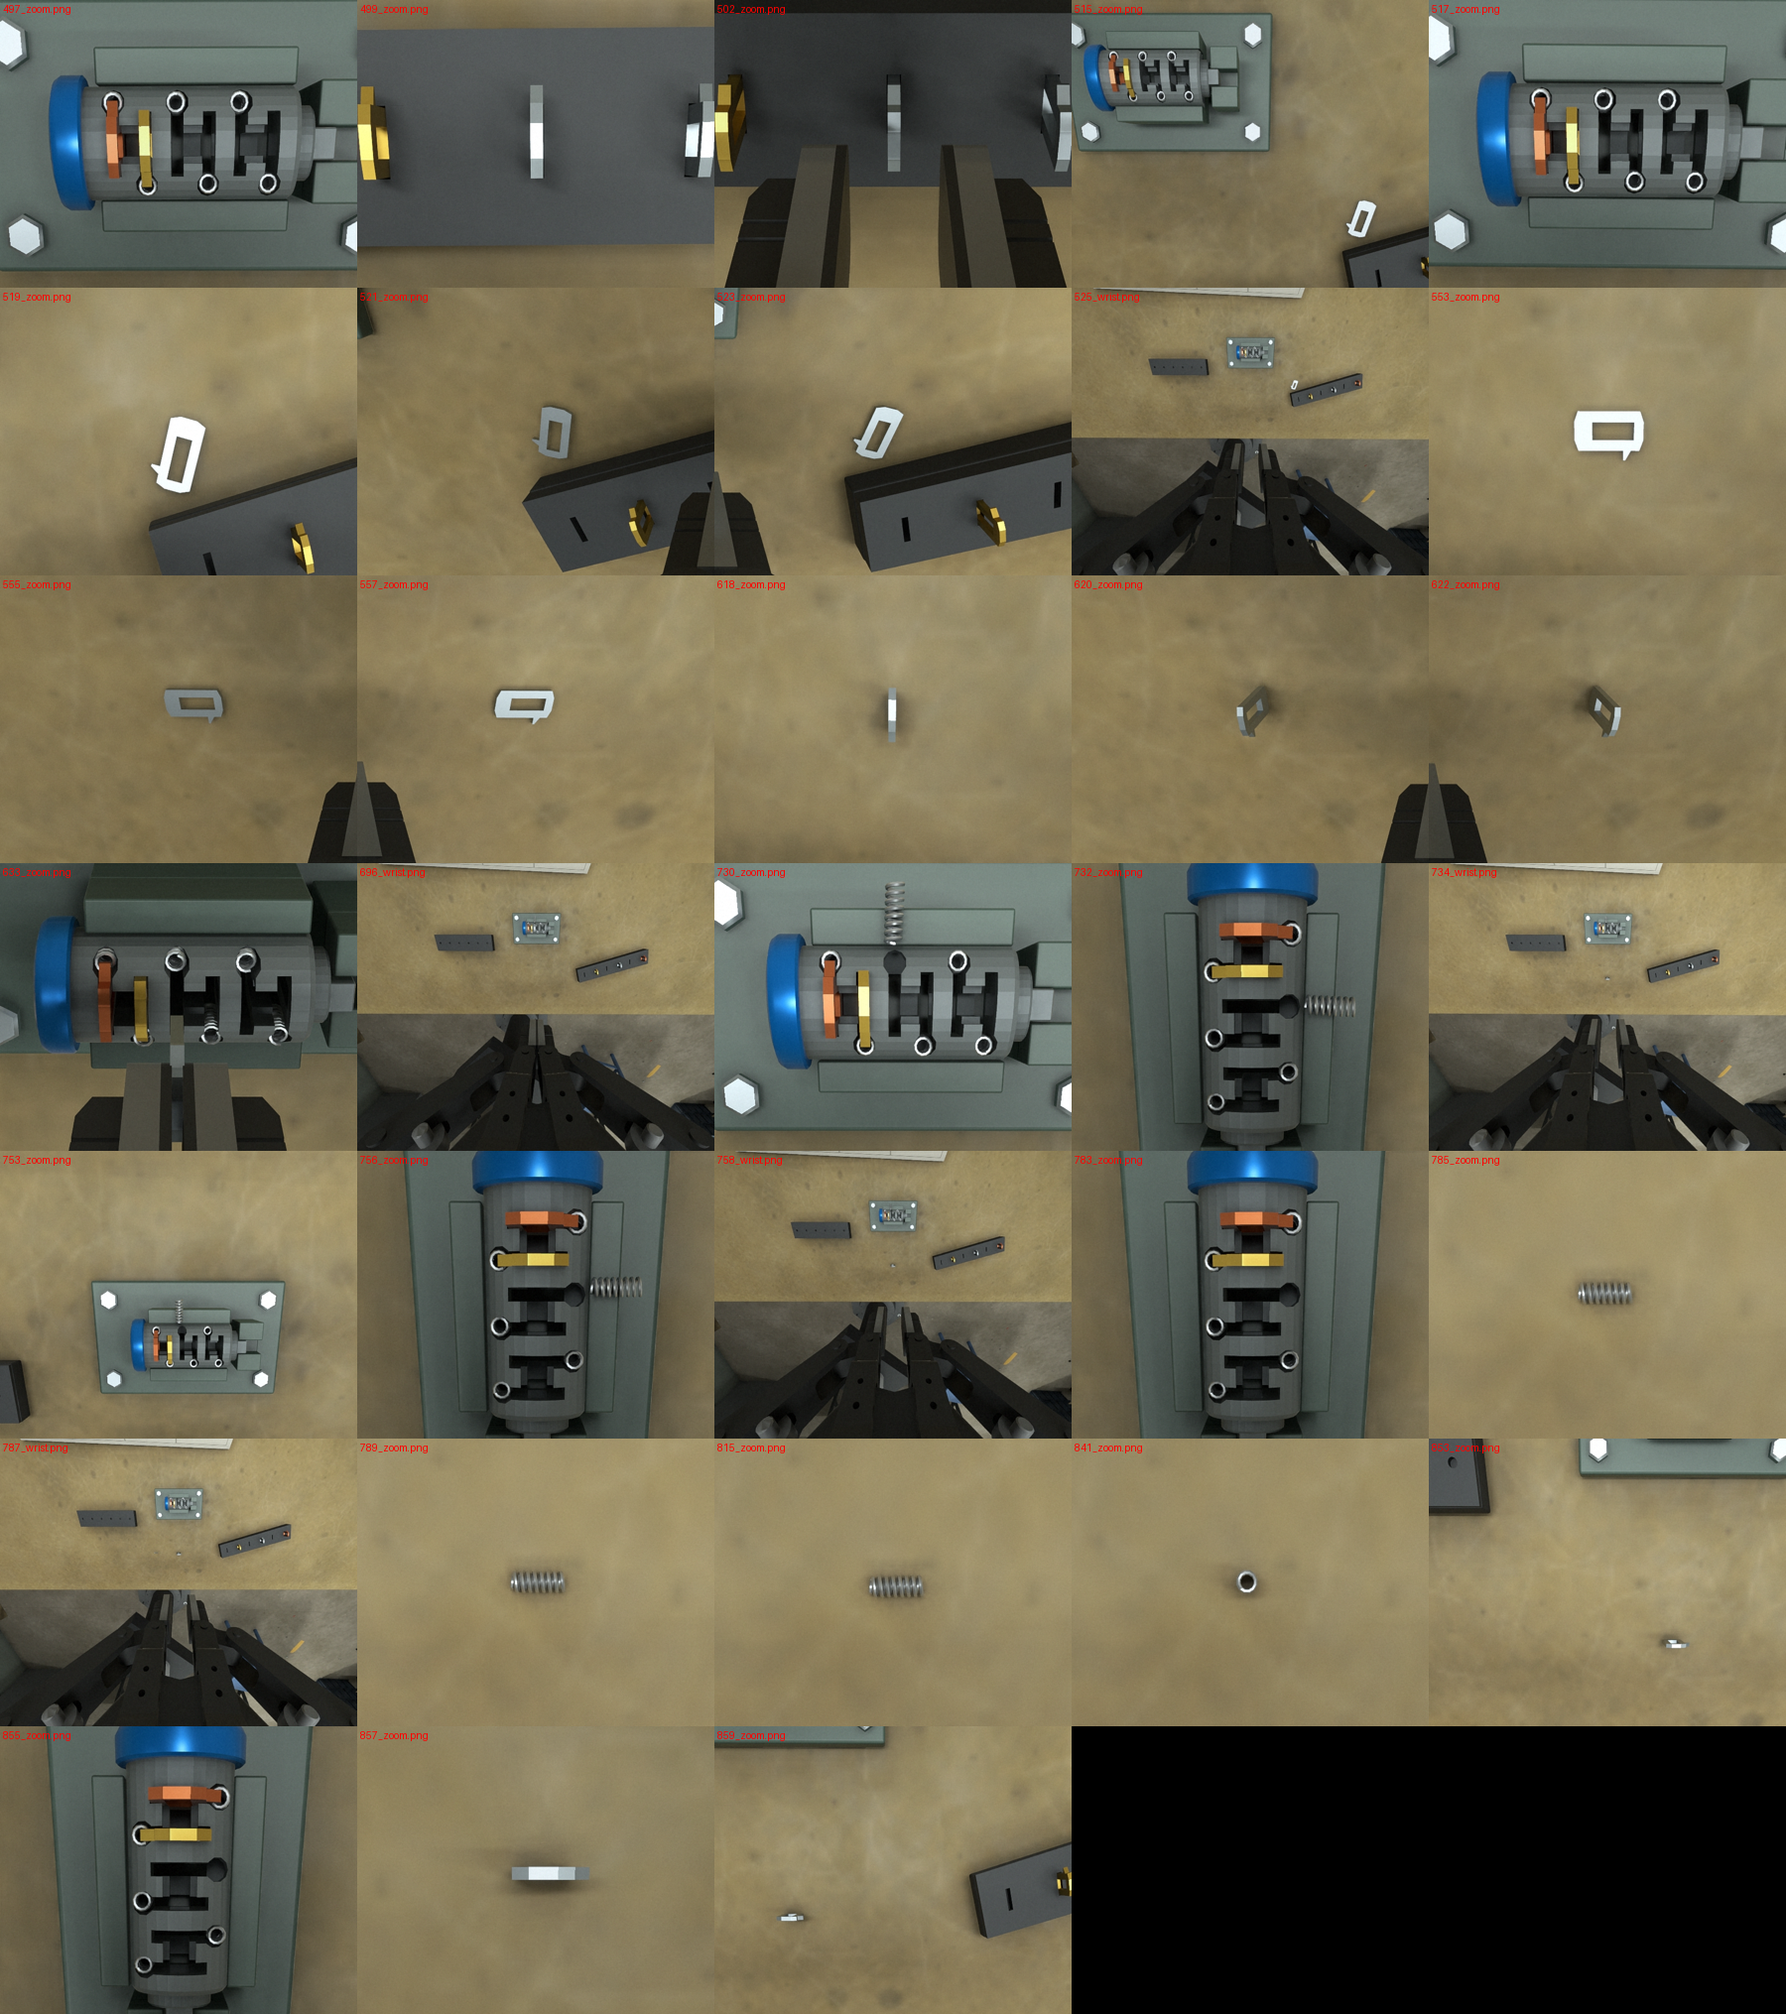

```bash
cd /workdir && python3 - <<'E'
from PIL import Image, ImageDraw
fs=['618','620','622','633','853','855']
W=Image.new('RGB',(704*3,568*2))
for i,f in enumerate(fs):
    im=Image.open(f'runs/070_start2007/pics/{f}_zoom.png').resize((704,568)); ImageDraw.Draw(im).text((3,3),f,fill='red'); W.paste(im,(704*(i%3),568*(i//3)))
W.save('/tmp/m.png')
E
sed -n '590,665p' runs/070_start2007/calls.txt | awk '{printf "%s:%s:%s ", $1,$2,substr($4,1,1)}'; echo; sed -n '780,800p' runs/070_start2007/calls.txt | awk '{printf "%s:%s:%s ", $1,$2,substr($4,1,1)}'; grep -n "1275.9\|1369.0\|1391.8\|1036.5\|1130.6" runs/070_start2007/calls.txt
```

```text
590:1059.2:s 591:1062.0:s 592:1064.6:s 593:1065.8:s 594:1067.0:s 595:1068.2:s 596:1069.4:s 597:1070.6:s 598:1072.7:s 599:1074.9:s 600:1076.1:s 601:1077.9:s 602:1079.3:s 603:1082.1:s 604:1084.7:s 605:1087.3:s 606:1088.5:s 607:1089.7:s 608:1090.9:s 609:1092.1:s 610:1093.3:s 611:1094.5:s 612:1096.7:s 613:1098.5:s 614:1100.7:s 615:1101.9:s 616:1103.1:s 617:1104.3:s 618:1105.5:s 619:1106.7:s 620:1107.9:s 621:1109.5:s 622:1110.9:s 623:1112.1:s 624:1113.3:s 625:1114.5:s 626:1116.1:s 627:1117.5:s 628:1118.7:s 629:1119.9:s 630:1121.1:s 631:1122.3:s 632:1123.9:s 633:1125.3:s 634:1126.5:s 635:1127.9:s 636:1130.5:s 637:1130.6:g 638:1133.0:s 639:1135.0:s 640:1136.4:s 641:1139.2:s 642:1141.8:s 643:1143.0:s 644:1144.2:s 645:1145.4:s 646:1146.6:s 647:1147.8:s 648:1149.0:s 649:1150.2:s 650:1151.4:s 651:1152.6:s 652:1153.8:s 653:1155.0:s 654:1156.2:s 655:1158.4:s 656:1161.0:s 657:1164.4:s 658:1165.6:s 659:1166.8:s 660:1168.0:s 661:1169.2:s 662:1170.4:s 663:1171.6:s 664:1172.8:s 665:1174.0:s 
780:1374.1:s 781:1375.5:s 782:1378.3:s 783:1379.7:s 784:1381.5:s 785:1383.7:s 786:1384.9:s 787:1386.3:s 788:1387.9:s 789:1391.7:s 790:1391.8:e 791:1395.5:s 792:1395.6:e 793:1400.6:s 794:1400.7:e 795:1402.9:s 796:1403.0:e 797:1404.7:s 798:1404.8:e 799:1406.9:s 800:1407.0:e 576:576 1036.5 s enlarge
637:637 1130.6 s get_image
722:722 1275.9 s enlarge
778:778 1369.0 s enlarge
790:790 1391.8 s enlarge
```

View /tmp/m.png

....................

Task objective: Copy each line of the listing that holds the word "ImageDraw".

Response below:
from PIL import Image, ImageDraw
    im=Image.open(f'runs/070_start2007/pics/{f}_zoom.png').resize((704,568)); ImageDraw.Draw(im).text((3,3),f,fill='red'); W.paste(im,(704*(i%3),568*(i//3)))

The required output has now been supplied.